情熱のオーディオ
第三章 STLシリーズ(45-45方式)による販売拡大
昭和33年4月ステレオ演奏機発売、セパレートスタイル第一号(STL-1S)
国産ステレオLP第一号発売が8月に行われた。
昭和34年4月皇太子ご成婚記念ステレオSTL-3(¥47,000)
中波×2を内蔵しNHK立体音楽堂対応形で空前のヒットとなりステレオブームの端緒となったのである。
ラインアップはSTL-2000,STL-1S,STL-5,
STL-3,
STL-32の5機種(¥250,000-¥32,500)となり日本ビクター業績拡大の第一歩に繋がった。
以後アンプ、プレヤー等の改良、新型デザインの投入等でラインアップを厚くし年ごとに販売の拡大を重ねていった。
昭和38年新機種STL-250,450,460,660Fが
投入された。このころ市場では新製品が各社から続々と発売され、そのたびに
デイーラーでは乱売になり、利益は減り旧型在庫が増えるなどの悪循環が慢性化していた。

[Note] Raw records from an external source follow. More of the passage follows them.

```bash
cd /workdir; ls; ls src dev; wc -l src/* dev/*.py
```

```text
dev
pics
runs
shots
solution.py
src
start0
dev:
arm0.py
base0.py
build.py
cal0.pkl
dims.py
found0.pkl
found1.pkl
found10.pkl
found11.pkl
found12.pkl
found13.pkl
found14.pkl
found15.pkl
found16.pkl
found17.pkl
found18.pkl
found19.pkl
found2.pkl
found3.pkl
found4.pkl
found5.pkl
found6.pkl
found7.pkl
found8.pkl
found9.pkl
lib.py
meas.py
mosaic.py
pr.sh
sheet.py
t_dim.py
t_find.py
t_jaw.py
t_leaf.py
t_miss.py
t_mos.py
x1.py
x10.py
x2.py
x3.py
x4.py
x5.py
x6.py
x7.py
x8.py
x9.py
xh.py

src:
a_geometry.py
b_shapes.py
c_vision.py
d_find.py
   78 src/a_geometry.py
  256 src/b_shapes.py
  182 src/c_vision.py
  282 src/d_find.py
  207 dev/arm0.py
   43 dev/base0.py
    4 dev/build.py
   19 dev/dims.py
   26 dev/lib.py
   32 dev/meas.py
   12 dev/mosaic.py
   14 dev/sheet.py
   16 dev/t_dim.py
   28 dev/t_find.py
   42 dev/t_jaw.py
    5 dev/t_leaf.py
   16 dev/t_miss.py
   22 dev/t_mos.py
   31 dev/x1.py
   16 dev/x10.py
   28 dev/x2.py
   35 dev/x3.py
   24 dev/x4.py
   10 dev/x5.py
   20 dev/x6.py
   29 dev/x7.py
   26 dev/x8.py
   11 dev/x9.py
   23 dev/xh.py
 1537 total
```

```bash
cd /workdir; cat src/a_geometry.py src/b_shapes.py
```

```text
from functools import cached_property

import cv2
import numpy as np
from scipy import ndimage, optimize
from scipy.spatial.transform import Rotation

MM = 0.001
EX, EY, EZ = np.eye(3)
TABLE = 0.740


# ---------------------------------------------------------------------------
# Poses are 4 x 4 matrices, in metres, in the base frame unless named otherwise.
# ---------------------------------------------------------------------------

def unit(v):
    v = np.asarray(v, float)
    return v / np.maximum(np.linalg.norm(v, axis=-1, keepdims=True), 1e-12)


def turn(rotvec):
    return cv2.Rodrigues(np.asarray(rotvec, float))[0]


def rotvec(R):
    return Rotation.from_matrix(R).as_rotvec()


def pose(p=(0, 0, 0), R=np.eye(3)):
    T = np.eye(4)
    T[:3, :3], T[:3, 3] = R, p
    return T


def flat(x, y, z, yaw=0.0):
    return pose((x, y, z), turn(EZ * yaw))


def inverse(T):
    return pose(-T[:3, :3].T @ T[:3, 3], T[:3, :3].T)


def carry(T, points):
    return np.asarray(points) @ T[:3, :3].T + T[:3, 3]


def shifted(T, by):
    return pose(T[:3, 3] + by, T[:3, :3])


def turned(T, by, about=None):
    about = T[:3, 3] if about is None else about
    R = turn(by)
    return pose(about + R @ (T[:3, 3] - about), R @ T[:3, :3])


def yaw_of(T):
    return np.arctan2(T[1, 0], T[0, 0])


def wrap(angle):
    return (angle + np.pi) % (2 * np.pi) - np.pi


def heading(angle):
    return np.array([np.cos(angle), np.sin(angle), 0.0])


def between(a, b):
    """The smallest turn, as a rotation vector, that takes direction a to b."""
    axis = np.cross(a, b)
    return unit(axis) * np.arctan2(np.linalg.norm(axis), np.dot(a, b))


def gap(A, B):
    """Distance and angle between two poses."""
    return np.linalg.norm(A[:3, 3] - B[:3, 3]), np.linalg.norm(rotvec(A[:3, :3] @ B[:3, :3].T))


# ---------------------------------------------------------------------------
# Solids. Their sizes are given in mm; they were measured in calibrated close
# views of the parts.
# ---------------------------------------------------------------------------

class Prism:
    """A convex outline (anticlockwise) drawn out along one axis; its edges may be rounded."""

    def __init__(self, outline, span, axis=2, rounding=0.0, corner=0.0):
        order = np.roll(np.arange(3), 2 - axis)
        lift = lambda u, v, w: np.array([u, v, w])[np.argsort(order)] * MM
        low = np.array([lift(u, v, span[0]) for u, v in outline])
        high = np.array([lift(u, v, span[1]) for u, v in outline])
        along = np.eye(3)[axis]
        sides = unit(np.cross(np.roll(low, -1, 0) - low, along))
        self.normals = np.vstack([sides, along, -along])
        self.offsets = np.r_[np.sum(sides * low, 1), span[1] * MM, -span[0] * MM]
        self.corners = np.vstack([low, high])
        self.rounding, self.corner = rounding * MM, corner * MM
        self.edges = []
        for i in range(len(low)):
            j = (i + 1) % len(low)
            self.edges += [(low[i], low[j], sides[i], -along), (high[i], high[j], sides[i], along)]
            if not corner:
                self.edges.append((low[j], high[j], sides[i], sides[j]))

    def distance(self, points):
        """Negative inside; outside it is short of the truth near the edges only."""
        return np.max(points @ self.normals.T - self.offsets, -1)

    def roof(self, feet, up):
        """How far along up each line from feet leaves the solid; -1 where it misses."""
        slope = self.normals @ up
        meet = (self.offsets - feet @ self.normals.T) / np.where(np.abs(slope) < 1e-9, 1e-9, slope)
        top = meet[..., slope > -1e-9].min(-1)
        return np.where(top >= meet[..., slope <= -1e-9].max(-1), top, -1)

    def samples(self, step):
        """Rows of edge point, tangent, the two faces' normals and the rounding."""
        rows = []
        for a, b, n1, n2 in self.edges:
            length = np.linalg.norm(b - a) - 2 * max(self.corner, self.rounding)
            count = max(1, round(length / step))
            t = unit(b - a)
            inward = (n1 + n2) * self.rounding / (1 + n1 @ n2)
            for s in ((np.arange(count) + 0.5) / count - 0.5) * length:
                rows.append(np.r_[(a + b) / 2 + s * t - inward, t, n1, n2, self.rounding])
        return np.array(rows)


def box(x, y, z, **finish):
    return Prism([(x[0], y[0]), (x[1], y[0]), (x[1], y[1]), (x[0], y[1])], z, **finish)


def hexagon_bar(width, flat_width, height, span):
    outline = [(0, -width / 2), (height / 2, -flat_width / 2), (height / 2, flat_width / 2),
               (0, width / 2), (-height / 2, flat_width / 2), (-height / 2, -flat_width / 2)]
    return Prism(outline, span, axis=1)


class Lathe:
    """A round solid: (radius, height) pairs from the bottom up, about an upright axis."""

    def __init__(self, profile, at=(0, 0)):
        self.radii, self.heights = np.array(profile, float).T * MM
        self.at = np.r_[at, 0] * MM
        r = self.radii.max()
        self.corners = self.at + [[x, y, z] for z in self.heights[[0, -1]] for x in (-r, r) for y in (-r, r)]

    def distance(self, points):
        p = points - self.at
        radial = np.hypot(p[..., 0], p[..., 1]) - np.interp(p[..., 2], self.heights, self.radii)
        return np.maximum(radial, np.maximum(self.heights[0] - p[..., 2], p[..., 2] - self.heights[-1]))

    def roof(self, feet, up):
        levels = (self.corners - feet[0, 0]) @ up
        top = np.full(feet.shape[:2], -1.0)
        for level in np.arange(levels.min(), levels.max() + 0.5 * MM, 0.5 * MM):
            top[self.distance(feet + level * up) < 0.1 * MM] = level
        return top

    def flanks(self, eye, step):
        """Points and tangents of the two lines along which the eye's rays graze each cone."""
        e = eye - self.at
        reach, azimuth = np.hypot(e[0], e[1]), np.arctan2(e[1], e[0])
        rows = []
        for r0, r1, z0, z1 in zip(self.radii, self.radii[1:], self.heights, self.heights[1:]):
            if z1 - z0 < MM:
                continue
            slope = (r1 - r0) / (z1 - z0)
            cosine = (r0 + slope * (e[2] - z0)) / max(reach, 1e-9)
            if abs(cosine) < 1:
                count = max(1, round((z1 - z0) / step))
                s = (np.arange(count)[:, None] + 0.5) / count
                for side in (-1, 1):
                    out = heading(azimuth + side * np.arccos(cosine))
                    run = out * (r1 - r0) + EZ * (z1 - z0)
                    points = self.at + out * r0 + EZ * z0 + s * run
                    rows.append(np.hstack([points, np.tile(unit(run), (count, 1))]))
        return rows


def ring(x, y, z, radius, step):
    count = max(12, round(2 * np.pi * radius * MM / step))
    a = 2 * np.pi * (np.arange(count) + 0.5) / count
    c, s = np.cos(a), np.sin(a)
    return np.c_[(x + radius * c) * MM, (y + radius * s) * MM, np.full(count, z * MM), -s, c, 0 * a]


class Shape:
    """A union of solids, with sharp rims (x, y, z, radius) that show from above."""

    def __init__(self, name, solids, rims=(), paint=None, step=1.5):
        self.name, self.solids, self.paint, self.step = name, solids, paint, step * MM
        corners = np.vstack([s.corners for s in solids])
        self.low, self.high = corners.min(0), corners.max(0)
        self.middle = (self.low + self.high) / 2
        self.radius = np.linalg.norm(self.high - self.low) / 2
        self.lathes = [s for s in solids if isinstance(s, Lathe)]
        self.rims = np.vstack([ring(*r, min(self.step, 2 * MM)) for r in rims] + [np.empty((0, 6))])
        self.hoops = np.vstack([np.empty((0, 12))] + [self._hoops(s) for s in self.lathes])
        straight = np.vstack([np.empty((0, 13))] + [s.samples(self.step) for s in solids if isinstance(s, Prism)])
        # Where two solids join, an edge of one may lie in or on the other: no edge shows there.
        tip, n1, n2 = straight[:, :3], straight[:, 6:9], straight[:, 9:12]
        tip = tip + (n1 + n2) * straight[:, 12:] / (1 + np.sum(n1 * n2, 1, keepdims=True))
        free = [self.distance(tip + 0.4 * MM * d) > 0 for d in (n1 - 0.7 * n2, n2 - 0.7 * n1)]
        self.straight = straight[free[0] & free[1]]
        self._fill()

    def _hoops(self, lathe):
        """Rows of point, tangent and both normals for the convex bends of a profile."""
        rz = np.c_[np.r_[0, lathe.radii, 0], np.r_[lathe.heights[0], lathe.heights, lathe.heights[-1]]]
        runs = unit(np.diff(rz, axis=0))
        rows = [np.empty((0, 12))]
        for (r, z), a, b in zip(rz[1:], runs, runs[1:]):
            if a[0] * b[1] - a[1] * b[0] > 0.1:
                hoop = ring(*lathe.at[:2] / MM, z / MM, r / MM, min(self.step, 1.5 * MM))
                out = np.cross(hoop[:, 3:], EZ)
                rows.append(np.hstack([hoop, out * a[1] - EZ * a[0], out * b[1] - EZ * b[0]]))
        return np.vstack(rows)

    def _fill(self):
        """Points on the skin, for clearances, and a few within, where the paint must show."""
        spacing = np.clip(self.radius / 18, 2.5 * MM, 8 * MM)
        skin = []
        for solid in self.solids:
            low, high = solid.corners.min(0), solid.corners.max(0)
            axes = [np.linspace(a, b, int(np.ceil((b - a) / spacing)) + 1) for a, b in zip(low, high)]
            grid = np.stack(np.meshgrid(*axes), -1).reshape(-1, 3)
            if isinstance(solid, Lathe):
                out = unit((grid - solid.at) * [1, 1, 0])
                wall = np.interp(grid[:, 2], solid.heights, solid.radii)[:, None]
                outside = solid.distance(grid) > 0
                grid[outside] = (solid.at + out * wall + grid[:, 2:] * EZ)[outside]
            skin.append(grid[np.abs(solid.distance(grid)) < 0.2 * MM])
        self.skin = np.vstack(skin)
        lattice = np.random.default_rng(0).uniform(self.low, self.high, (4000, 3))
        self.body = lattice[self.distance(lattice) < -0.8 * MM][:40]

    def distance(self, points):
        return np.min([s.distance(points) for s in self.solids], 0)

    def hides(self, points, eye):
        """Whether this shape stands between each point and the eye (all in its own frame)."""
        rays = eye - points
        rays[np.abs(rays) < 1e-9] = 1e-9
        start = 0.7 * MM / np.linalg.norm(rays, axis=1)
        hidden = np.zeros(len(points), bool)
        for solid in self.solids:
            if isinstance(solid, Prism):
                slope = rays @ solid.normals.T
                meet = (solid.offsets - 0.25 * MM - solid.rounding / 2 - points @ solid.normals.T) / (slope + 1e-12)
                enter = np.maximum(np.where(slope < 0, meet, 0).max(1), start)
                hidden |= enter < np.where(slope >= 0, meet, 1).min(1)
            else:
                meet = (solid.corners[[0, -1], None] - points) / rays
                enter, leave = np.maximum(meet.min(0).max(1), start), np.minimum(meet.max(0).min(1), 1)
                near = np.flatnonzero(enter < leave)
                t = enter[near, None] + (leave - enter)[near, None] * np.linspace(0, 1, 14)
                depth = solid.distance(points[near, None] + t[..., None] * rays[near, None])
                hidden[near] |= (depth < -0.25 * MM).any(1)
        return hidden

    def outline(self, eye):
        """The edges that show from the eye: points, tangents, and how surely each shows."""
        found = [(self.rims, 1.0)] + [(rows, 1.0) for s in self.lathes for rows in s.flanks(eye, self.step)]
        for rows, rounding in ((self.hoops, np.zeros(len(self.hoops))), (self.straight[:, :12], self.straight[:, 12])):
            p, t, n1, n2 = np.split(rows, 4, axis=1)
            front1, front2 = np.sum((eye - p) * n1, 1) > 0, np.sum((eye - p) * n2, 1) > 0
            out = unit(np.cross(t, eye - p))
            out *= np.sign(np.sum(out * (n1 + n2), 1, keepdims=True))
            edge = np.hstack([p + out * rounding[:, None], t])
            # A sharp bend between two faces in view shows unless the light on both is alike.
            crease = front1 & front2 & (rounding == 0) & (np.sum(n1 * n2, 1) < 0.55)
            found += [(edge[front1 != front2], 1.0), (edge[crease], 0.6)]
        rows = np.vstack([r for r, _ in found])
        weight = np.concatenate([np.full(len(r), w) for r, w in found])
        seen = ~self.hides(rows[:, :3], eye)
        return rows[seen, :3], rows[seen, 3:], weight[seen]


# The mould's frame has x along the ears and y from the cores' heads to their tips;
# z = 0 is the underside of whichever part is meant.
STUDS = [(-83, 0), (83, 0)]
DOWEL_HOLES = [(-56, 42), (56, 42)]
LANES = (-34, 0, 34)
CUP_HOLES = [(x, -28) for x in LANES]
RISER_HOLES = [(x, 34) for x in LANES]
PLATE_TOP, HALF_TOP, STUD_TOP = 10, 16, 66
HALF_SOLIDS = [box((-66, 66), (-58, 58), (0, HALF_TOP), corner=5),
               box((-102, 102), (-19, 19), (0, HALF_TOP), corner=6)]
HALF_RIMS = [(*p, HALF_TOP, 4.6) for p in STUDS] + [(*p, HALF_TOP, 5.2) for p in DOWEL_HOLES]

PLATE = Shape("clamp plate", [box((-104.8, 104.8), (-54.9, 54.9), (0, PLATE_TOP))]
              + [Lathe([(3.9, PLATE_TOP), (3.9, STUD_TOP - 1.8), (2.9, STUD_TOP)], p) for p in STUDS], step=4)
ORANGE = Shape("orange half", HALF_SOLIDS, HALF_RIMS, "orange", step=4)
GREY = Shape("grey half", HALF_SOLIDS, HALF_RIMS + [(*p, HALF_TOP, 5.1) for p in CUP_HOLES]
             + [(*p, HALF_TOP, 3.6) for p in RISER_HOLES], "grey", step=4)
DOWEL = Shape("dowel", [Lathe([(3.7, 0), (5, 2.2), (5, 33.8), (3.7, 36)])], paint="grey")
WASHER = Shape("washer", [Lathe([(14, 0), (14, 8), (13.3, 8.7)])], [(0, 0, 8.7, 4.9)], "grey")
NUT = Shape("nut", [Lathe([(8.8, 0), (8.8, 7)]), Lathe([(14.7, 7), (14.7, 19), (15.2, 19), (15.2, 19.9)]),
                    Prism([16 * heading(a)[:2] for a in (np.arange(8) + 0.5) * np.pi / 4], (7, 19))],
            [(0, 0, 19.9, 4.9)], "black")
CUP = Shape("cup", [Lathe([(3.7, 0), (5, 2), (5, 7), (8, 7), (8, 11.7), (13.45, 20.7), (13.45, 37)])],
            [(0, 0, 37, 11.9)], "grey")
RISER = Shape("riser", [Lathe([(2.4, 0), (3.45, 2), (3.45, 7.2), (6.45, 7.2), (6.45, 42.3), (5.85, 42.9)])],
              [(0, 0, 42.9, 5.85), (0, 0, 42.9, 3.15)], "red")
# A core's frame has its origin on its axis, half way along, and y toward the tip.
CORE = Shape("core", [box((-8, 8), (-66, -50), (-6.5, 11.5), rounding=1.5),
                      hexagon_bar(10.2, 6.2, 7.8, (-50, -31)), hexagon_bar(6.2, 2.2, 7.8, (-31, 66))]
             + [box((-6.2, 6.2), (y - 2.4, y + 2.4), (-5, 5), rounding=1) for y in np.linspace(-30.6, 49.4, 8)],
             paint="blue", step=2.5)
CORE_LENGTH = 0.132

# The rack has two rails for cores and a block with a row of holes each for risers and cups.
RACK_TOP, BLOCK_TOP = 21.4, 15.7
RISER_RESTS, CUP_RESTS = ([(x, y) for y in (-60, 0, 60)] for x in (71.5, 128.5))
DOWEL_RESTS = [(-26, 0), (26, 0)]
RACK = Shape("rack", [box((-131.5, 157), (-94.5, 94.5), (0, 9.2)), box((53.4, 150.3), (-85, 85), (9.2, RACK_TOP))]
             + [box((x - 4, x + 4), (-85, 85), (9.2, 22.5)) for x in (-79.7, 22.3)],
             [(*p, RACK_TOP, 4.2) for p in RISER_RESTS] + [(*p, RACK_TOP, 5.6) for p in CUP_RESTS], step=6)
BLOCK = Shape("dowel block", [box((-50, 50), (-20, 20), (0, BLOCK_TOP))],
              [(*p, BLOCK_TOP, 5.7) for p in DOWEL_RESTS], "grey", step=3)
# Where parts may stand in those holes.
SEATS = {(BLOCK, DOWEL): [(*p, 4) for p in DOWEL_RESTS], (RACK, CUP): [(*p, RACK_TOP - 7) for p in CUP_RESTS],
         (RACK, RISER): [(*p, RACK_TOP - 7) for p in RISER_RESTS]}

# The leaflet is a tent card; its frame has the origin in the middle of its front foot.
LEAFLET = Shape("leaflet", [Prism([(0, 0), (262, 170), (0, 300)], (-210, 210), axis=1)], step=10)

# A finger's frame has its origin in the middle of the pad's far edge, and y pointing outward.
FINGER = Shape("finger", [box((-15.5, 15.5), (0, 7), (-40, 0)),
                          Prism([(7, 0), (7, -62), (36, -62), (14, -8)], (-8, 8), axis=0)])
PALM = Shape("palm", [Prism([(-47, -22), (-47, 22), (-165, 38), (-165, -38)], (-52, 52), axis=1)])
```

こうした情勢下、当社では昭和39年7月「永遠のステレオ」と銘打ってコンソール形のモデルチェンジしない
STL―661シリーズを発表した。
これは、当時のオーデイオ業界のなかでは実に思い切った商品戦略で、その成り行きが注目されたが、発売と同時に人気が集中し、
その後、FMステレオなど技術面での改良が加えられるたびに売り上げを急増させた。
2年後の昭和41年1月にはついに販売台数30万台を突破した。
当時、単一機種でこれだけの台数を売った例は
アメリカにもなく、まさに世界記録であった。